Kaizen virou seu corpo em direção à princesa e, enquanto alisava a parte de trás do pescoço com nervosismo, disse sorrindo:
“Sim, eu sou. Peço desculpas por não ter lhe contado antes. Eu havia esquecido esse pequeno detalhe.”

Ravastine ficou atônita com a revelação de que Kaizen era um Psíquico. Isso simplesmente a deixou sem palavras, e Kaizen percebeu isso instantaneamente.

“Você está bem?” Ele perguntou, preocupado.

Ela olhou para ele um pouco perdida e então desviou o olhar mais uma vez, como fizera no início da viagem.

“S-sim. Eu só preciso de um tempo para pensar, e acho que você precisa de um tempo para falar com eles em particular também.” Ela respondeu.

Respeitando o pedido da princesa, o Psíquico assentiu, e ela foi para o canto da câmara perto da entrada.

Por sua parte, Kaizen virou-se em direção às Skogsrås, elas ainda o olhavam com verdadeira admiração. Seus olhos eram grandes e havia um brilho incomum neles. Esse brilho não era apenas um brilho de felicidade e entusiasmo comum em humanos, mas um brilho dourado que envolvia suas pupilas.

“Sua aura… é tão pura e caótica ao mesmo tempo. Isso é incrível…” Uma delas disse.

“Talvez seja a evidência de seu dever de equilíbrio para o mundo.” Outra comentou.

“Eu nunca vi uma aura como… esta.”

“Isso deve ser algo só digno de um Psíquico.”

Entretanto, Kaizen não estava feliz nem irritado com esses elogios, pois não eram para ele, mas para sua classe, algo que ele apenas teve sorte de conseguir, não era seu mérito. Em vez de sorrir como normalmente fazia quando recebia elogios, ele abaixou a cabeça para as Skogsrås e falou:
“Sinto muito por não ter vindo antes. Sua clareira foi destruída por essas… pessoas loucas.”

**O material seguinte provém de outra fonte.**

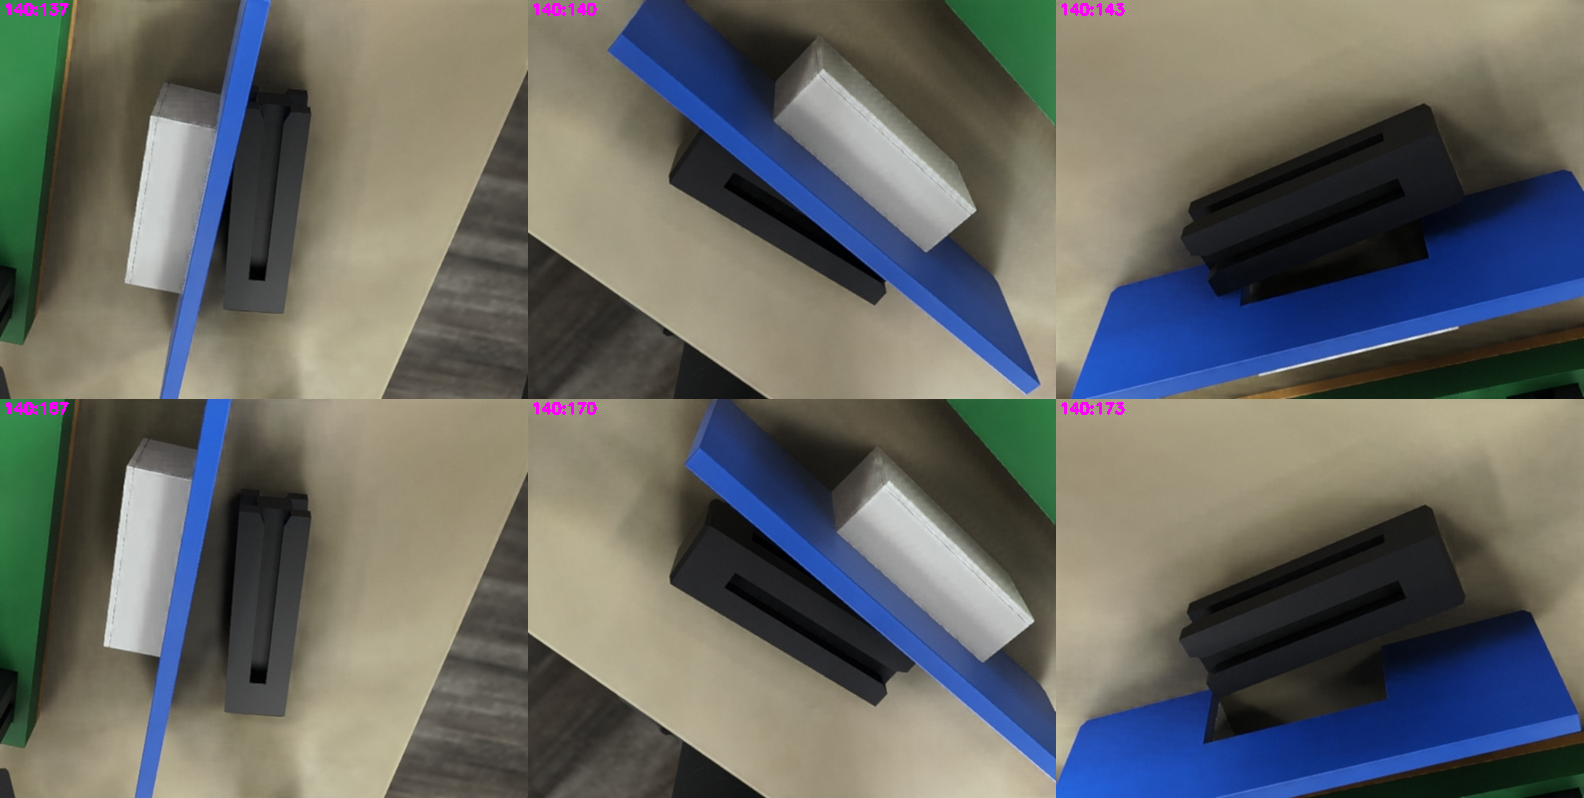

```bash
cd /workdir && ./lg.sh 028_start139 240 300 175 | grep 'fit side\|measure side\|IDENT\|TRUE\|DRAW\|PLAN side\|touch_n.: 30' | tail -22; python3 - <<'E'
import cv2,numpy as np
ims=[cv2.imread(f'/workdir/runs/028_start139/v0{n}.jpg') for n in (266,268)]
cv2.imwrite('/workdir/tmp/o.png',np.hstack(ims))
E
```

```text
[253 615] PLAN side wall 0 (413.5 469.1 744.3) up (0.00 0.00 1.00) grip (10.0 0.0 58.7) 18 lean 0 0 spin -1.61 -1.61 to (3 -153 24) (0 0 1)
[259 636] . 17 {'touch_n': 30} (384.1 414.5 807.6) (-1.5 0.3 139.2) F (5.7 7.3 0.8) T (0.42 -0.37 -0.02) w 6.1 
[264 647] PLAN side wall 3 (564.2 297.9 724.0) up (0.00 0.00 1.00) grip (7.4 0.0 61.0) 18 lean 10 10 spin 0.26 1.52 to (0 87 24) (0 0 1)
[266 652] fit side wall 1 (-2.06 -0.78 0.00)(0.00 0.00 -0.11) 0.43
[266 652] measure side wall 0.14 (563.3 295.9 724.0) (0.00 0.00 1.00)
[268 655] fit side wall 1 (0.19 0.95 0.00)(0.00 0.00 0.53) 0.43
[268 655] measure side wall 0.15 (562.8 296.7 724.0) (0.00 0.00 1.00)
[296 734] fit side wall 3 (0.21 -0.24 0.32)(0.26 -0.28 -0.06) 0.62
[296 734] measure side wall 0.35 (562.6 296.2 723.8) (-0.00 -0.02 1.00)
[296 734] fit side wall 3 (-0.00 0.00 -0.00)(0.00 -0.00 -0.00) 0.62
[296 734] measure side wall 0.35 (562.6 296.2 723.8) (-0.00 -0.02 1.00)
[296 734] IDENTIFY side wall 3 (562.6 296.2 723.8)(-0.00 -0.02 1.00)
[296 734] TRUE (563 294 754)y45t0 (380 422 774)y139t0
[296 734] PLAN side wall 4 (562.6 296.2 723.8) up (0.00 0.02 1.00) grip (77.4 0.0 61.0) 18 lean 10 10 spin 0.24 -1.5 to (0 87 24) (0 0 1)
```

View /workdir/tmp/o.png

As Skogsrås se surpreenderam com a postura do Psíquico, olharam umas para as outras e então se curvaram um pouco para ele também.

“Você chegou na hora certa. Parte do nosso lar foi destruída, mas, graças a você, nosso lar, esta floresta, permanece praticamente intocada.”

“Sim, Senhor Psíquico. Devemos tudo a você… Quem sabe o que teria acontecido conosco se eles tivessem conseguido nos capturar…”

“Humanos… por que a maioria deles é tão bruta?”

“O que eles queriam conosco? Nunca nos revelamos a ninguém, seguimos o código de nossos ancestrais desde que nascemos e não interferimos no mundo humano para que eles não interfiram no lar que protegemos. Por que nos atacaram de maneira tão brutal?”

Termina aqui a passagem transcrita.